Atazanavir 300mg is usually taken with ritonavir 100mg, both once a day. Atazanavir is usually better tolerated than lopinavir. Patients may present with jaundice, due to an increase in unconjugated bilirubin. Liver functions will be normal. This jaundice is harmless and the atazanavir can be continued.

Note
Protease inhibitors may be associated with insulin resistance and hyperlipidaemia. Protease inhibitors may also affect the metabolism and breakdown of many drugs (ritonavir inhibits cytochrome P450 and thereby increases the blood level of lopinavir and a wide range of other drugs). A small dose of ritonavir therefore boosts the effect of lopinavir.

The dose of lopinavir/ritonavir must be increased if used with efavirenz or rifampicin. Atazanavir/ritonavir cannot be used with rifampicin.

4-33 Which antiretroviral drugs should not be taken with a meal?

It is important that ddI is taken on an empty stomach as food decreases the absorption of the drug. In addition, the side effects of efavirenz are less if the drug is taken on an empty stomach in the evenings. Therefore it is best if efavirenz is taken without food for the first few weeks.
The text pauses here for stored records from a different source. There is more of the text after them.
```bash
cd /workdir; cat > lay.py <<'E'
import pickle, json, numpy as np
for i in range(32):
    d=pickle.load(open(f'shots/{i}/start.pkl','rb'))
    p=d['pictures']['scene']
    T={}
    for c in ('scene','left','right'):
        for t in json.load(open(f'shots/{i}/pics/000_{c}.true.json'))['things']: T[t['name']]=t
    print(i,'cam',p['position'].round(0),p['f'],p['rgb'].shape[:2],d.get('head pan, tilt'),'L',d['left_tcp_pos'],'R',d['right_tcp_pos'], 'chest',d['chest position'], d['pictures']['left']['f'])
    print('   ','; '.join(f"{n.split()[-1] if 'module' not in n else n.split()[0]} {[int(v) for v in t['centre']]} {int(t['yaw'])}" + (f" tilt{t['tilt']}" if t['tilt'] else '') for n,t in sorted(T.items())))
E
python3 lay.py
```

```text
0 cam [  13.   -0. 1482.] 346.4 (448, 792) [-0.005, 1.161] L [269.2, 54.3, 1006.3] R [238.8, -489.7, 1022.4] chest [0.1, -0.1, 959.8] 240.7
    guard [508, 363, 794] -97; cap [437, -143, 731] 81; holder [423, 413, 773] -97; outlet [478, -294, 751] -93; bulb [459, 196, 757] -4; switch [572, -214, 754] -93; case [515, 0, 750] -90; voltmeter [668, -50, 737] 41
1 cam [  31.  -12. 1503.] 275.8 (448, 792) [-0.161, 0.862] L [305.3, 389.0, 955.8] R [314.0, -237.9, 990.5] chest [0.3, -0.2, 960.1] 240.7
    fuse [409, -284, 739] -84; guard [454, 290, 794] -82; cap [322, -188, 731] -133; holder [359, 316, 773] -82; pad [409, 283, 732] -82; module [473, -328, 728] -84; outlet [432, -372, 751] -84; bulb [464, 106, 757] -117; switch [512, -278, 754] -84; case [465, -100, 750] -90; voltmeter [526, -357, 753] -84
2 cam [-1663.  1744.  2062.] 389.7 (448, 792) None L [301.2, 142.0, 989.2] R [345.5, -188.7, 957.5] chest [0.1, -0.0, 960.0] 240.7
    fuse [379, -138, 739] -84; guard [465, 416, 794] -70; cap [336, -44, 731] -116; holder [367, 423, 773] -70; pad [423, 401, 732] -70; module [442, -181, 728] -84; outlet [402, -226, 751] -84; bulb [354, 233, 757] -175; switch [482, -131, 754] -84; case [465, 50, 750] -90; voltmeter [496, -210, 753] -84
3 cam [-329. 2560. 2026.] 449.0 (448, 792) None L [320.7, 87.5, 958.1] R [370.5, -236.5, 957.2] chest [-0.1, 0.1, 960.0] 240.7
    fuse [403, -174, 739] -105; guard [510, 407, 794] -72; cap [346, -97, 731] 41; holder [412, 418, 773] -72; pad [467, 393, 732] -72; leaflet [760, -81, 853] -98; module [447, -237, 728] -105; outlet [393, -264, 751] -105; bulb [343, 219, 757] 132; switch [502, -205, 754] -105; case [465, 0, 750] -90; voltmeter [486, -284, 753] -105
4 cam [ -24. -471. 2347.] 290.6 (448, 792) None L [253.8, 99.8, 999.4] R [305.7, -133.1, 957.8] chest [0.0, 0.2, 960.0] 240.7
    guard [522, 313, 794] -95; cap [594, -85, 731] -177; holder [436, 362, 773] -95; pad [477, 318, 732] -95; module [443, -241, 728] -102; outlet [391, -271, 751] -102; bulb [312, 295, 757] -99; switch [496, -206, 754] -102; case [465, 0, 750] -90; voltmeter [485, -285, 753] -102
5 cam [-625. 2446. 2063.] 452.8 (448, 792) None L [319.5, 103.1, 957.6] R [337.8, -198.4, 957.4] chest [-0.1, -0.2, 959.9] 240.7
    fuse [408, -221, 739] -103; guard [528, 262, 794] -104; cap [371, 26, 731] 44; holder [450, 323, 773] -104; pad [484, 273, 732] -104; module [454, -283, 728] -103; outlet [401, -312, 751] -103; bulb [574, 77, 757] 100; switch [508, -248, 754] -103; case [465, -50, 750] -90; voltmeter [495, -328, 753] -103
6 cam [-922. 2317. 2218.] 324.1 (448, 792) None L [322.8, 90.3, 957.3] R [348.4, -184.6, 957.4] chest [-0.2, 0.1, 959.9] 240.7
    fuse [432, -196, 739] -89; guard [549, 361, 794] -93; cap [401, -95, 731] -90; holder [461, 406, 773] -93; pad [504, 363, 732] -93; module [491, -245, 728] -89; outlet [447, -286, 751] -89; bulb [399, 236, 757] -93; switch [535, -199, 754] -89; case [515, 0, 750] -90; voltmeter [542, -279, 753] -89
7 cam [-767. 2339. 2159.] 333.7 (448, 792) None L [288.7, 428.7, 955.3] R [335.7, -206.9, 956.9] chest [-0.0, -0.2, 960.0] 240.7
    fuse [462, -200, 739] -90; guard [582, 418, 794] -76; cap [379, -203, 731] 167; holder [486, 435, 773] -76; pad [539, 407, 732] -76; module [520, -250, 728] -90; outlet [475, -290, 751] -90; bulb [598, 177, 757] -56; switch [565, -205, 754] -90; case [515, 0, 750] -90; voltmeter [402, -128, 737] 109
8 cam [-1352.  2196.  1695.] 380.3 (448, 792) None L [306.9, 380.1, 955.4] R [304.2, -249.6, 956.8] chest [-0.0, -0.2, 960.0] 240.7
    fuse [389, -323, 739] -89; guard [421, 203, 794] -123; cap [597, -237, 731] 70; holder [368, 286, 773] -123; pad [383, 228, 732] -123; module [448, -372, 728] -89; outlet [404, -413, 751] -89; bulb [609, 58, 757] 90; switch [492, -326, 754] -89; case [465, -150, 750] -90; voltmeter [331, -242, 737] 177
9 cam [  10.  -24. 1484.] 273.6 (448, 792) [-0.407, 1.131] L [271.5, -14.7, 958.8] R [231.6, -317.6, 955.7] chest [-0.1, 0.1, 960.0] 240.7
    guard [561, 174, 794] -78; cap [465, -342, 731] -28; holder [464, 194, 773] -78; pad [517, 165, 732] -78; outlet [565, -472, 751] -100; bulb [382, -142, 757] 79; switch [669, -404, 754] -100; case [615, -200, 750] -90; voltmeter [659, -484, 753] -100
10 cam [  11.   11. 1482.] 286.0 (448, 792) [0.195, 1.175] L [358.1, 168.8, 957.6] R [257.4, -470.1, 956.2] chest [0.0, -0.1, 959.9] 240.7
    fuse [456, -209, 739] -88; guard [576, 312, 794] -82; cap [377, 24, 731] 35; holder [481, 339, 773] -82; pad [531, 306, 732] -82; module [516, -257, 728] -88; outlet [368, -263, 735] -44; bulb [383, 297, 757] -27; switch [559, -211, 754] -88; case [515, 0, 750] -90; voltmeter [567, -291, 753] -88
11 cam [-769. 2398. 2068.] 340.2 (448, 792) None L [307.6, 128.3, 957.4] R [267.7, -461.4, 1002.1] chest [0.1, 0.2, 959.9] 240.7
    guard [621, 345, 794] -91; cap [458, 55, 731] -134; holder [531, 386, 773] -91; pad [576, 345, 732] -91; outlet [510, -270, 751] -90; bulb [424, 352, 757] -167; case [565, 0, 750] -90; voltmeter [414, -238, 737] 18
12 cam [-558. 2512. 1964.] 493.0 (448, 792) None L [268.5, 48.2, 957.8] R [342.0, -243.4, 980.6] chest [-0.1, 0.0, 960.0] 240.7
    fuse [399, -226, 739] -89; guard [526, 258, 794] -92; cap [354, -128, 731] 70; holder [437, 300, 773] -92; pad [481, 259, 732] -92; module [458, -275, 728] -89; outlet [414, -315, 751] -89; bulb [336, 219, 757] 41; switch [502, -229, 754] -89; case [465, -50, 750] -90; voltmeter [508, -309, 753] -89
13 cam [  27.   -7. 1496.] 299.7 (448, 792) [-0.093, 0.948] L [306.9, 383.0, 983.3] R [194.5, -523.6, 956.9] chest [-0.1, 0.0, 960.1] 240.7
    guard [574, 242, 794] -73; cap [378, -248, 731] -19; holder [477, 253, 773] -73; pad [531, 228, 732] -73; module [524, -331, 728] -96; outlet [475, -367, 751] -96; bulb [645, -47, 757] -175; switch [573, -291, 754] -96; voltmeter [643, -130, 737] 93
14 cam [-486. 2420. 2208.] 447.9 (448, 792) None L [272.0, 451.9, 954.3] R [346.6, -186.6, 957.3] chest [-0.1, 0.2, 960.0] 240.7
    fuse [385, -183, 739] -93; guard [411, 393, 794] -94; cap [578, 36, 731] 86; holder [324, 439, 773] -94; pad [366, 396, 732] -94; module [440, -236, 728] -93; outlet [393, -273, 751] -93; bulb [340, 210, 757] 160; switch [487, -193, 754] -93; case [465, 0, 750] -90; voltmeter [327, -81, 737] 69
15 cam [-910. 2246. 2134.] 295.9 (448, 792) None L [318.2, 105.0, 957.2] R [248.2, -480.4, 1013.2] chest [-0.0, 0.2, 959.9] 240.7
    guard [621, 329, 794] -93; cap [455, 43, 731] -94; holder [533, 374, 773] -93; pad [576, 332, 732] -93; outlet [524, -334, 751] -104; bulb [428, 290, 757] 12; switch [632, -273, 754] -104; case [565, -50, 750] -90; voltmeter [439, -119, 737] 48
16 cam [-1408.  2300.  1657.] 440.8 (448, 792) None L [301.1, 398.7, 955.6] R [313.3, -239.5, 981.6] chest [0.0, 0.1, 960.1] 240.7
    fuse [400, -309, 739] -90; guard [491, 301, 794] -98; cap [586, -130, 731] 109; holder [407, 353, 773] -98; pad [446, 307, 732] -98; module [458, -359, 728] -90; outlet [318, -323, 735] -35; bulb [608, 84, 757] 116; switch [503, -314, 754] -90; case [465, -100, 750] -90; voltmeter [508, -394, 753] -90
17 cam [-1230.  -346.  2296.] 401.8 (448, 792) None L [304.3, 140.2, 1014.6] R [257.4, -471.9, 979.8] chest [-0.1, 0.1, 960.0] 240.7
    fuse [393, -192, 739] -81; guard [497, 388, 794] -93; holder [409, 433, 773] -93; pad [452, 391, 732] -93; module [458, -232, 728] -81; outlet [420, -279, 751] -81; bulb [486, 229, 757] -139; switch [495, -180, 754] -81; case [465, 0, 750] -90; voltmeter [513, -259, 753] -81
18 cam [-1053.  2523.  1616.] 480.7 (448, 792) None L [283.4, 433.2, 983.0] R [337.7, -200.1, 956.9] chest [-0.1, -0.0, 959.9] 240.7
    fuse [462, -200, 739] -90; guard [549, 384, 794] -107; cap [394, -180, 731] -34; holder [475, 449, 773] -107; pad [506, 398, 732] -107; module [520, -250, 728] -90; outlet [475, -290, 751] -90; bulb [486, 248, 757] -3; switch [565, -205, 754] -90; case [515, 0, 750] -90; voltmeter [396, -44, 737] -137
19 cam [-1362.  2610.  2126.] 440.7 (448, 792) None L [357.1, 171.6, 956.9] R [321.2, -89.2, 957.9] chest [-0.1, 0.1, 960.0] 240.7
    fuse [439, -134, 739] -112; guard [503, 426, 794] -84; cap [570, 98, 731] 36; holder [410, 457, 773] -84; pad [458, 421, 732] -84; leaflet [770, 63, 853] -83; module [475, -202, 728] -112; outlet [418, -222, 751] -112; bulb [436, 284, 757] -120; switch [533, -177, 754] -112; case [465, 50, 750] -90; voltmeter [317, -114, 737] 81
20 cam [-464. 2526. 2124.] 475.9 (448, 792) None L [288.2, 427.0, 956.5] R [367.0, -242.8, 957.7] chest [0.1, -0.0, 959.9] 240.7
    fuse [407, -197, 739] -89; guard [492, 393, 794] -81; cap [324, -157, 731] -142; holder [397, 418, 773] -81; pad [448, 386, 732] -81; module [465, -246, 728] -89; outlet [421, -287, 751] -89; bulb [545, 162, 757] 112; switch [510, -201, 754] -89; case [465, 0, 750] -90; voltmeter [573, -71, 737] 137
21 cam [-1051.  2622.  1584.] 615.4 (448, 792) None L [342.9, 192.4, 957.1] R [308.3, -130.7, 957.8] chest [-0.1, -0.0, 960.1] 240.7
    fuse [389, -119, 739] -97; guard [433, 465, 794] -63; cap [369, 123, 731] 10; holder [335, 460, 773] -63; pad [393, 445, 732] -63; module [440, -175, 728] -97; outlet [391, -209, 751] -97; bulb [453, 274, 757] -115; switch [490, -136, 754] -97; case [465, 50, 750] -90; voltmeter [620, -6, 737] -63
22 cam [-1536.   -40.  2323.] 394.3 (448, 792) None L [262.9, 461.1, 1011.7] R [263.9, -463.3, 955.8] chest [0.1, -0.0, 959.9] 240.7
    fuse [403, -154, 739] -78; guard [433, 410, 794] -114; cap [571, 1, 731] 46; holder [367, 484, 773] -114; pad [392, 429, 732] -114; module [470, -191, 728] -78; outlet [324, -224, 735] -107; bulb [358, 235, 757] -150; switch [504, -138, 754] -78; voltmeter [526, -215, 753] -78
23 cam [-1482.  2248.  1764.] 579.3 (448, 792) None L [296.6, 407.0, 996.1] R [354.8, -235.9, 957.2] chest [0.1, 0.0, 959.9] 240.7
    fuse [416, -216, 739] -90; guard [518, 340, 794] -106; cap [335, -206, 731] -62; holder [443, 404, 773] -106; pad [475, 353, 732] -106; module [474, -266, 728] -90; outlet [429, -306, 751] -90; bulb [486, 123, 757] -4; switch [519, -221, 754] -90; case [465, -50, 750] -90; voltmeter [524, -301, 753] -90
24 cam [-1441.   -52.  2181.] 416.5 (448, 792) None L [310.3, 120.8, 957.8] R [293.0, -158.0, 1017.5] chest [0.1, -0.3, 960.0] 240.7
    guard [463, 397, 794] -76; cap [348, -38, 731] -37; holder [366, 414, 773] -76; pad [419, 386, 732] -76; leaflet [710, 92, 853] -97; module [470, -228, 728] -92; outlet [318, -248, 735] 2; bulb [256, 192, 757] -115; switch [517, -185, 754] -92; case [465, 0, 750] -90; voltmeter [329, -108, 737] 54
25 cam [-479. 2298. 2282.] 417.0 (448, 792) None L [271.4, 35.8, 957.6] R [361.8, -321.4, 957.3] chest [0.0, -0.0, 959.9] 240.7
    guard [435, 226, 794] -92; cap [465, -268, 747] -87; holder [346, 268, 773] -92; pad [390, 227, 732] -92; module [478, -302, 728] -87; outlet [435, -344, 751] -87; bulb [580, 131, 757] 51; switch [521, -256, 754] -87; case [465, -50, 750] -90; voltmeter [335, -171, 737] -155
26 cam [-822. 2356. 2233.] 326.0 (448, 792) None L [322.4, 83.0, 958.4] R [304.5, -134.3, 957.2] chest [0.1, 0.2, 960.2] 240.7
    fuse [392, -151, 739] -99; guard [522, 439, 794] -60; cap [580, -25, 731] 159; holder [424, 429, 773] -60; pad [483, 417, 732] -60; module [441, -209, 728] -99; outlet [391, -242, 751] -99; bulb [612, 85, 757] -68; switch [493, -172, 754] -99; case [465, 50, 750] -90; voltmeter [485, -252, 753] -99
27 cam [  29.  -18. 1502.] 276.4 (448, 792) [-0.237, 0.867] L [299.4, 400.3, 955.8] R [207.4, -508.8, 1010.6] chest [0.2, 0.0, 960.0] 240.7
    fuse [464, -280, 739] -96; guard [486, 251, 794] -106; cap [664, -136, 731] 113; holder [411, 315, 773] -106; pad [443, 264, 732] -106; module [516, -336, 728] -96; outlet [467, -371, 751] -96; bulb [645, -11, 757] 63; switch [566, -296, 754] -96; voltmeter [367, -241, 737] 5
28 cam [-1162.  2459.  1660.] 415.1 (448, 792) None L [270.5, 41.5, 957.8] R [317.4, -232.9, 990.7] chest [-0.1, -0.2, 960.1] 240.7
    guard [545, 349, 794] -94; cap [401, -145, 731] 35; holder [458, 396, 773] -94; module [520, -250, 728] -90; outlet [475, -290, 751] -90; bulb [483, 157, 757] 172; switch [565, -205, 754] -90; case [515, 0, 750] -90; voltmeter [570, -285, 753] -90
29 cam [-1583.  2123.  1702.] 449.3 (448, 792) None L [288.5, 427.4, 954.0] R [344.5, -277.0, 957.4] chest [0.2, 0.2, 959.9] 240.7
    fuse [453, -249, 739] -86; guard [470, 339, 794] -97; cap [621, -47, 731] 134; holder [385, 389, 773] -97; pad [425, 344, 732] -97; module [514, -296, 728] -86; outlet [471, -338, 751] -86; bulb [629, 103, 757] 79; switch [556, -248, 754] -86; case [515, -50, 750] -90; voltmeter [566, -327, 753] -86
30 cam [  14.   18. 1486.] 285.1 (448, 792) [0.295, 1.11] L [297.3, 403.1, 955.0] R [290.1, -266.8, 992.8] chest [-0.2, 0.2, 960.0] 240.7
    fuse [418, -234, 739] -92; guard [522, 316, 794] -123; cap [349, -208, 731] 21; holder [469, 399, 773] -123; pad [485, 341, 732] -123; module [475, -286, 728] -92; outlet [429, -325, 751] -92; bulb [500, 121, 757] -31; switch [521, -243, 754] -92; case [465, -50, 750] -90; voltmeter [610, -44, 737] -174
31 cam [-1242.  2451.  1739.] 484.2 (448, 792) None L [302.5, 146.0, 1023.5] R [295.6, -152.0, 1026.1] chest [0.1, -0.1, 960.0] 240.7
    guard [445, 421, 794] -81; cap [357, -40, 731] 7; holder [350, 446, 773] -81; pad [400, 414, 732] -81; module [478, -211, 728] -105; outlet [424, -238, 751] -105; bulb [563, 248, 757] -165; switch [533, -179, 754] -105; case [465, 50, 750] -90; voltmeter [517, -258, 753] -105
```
However, most other antiretroviral drugs can be taken once a day with meals.

Only ddI must be taken on an empty stomach.

If the previous second-line combination is used, AZT and lopinavir/ritonavir are best taken with meals, but ddI must be taken on an empty stomach. Take ddI at least an hour before or two hours after a meal.

It is important to know which drugs should be taken with meals and which drugs must be taken on an empty stomach.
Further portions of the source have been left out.